Energy-dependent incorporation of sphingolipid precursors and fatty acids in Bacteriodes melaninogenicus

Abstract

Washed cells of Bacteroides melaninogenicus are unable to incorporate the sphingolipid precursor 3-ketodihydrosphingosine (3KDS) or dihydrosphingosine into the complete sphingolipids ceramide phosphorylethanolamine (CPE) and ceramide phosphorylglycerol (CPG), whereas growing cultures are able to do so. This result suggested that an energy source was required by washed cells to initiate the incorporation of 3KDS. Investigation of a number of energy sources for B. melaninogenicus showed that glutamine was active in driving the incorporation of 3KDS. This system shows saturation kinetics. Besides glutamine, only asparagine and reduced nicotinamide adenine dinucleotide (NADH) are effective; glutamate and other compounds are inactive. The glutamine-driven system is sensitive to 2,4-dinitrophenol, azide, N,N'- dicyclohexylcarbodiimide, and carbonyl cyanide m-chlorophenylhydrazone.

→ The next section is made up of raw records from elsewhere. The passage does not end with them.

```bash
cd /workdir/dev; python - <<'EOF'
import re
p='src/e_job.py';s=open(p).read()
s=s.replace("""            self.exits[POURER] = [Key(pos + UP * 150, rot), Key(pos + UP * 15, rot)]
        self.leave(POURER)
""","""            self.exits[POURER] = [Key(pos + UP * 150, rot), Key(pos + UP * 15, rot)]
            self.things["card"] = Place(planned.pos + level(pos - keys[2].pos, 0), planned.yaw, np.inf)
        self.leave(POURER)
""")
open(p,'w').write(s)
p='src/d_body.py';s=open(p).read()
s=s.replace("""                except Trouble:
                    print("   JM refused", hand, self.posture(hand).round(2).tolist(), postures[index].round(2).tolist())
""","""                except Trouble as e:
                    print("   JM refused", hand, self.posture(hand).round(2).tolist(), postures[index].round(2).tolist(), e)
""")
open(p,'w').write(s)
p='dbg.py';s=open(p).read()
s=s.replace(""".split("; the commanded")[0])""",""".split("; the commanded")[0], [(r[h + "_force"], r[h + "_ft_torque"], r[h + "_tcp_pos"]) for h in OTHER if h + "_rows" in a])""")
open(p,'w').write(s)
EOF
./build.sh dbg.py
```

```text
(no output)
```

Asparagine plus NADH shows a synergistic effect in stimulating the incorporation of 3KDS into CPE and CPG in washed cells. However, glutamine plus NADH and glutamine plus asparagine show no such synergy. The cytochrome-free mutant of B. melaninogenicus, strain S, incorporates 3KDS in a manner similar to the parent strain when glutamine is used to drive the reaction; NADH or asparagine, however, are ineffective when used with strain S. Vitamin K-depleted cells of B. melaninogenicus are similar to vitamin K-grown cells, when glutamine or NADH is used to drive the 3KDS incorporation. Glutamine and NADH are also effective in stimulating the incorporation of palmitate and acetate by washed cells of B, melaninogenicus. Increased incorporation of these fatty acids into CPE, CPG, 3KDS, and other phospholipids is significantly increased by the presence of glutamine or NADH. Thus, energization of the membrane of B. melaninogenicus by glutamine or the electron transport system by NADH or asparagine is required for sphingolipid and other phospholipid synthesis. The relationship of this energization to possible transport of sphingolipid precursors is discussed.